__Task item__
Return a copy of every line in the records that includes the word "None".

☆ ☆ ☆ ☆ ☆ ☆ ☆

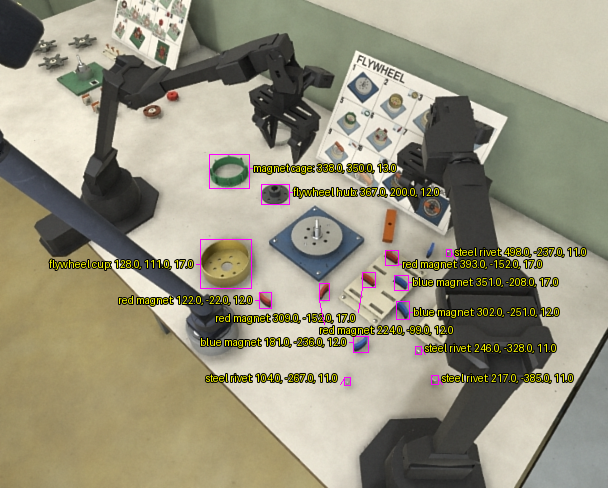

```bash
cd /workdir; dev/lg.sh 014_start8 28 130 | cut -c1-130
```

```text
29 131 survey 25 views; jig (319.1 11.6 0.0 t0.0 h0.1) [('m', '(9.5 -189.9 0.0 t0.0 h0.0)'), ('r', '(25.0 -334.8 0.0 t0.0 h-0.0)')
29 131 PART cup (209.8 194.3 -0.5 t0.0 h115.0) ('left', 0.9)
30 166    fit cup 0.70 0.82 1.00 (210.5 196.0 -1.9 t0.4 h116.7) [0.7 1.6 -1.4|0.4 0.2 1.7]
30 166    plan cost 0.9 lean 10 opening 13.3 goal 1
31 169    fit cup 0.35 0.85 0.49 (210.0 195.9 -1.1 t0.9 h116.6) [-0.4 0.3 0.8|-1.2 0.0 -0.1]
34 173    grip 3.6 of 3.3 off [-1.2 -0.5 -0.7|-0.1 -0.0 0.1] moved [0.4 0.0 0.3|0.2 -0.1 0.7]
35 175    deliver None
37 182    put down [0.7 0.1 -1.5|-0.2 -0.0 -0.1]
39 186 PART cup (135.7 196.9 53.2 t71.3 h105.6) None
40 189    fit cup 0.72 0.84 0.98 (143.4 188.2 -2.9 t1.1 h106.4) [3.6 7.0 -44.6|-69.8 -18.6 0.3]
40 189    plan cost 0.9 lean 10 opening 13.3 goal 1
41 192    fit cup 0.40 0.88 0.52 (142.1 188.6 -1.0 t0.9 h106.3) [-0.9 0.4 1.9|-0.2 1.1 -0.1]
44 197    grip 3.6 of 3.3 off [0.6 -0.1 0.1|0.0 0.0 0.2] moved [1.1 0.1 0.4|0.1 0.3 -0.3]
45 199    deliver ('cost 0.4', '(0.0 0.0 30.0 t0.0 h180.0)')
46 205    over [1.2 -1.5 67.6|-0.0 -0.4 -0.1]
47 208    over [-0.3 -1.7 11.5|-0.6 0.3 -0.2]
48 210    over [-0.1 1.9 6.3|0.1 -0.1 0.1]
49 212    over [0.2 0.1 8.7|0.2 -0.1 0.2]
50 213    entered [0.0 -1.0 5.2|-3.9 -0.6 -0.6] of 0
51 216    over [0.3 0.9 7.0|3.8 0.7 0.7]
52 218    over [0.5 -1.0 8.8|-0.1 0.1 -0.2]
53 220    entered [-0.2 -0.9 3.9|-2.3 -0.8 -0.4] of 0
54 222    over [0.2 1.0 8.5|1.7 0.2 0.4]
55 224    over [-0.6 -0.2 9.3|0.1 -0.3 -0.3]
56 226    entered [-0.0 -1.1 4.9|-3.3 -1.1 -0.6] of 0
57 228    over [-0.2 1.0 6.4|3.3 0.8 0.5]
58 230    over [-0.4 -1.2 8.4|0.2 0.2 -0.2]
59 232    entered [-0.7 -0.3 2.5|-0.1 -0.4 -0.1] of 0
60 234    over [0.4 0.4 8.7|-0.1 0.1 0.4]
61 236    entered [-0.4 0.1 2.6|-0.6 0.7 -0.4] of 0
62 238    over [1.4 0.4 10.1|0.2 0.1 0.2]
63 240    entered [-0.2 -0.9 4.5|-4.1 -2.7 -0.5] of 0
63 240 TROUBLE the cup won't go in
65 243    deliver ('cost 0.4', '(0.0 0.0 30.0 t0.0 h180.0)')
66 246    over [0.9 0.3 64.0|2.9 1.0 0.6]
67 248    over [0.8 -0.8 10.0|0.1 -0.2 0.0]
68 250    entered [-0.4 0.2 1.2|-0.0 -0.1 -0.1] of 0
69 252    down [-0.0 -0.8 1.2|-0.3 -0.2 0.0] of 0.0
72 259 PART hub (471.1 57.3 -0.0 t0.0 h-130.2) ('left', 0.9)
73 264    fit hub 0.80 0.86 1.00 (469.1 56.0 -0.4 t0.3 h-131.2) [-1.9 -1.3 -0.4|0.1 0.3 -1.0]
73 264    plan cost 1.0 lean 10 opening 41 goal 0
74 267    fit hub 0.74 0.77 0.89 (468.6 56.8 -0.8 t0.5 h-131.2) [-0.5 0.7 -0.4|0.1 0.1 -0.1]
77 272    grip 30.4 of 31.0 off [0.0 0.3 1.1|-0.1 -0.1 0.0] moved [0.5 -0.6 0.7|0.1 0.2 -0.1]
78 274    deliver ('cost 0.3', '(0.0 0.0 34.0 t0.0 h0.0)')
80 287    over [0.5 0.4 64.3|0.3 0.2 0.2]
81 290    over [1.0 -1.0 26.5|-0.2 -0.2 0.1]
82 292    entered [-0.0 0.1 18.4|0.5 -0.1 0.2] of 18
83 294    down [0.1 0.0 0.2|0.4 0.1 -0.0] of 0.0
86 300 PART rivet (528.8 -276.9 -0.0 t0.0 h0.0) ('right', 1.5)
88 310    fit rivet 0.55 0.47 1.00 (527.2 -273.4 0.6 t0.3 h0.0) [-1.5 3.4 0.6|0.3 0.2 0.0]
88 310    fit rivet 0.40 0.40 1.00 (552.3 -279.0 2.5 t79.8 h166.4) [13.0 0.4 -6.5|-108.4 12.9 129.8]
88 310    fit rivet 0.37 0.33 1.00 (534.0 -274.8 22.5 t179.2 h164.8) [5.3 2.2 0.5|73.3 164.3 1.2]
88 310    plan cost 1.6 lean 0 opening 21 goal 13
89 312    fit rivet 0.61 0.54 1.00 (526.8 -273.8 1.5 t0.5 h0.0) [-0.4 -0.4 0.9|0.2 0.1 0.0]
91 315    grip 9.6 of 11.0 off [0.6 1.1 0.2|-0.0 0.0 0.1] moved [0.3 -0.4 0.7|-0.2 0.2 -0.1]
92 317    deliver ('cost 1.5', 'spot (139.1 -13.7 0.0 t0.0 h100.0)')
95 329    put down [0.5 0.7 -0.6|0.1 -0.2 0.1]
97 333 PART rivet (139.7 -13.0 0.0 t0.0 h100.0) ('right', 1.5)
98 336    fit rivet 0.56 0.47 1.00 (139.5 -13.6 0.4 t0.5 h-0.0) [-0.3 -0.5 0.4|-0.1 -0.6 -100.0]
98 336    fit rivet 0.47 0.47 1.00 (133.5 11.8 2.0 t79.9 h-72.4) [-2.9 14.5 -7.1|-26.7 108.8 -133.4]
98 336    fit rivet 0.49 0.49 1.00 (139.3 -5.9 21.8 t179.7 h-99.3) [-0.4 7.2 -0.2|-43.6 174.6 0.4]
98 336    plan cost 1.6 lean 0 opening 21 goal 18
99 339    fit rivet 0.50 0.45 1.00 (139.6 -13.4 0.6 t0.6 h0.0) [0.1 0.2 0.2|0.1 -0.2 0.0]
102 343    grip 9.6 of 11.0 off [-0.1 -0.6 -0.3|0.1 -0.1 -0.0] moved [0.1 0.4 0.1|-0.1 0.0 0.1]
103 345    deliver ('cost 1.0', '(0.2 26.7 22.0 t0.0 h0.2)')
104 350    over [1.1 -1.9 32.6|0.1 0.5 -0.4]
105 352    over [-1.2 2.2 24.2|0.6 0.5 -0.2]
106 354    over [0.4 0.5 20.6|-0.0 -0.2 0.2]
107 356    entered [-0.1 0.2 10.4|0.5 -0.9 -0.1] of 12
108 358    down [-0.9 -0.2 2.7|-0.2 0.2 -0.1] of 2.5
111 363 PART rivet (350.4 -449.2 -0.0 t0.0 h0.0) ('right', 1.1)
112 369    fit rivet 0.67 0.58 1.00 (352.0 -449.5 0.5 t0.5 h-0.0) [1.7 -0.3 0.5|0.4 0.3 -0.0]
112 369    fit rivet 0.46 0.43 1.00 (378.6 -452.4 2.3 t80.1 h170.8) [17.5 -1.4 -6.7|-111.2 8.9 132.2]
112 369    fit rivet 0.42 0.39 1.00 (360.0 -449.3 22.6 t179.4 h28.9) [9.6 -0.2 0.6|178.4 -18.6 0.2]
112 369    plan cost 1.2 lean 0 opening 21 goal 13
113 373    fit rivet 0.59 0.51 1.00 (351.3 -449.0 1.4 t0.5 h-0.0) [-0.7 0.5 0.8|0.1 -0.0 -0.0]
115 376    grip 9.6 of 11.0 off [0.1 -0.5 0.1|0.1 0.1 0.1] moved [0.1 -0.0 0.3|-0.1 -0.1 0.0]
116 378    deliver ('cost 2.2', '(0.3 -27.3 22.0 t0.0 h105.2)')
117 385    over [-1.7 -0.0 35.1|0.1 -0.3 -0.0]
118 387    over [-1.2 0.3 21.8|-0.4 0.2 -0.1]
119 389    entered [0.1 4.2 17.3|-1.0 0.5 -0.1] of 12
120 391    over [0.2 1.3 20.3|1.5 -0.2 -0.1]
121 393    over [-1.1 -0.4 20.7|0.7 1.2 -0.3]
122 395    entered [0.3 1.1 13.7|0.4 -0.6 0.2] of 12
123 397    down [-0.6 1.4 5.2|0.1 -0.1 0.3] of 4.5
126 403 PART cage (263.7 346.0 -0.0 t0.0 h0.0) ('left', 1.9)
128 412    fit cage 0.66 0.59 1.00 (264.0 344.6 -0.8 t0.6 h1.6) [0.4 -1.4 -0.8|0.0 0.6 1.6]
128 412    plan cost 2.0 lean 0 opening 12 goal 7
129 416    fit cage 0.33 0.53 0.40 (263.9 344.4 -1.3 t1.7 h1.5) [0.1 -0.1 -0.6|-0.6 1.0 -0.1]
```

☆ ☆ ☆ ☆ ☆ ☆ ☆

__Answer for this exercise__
35 175    deliver None
39 186 PART cup (135.7 196.9 53.2 t71.3 h105.6) None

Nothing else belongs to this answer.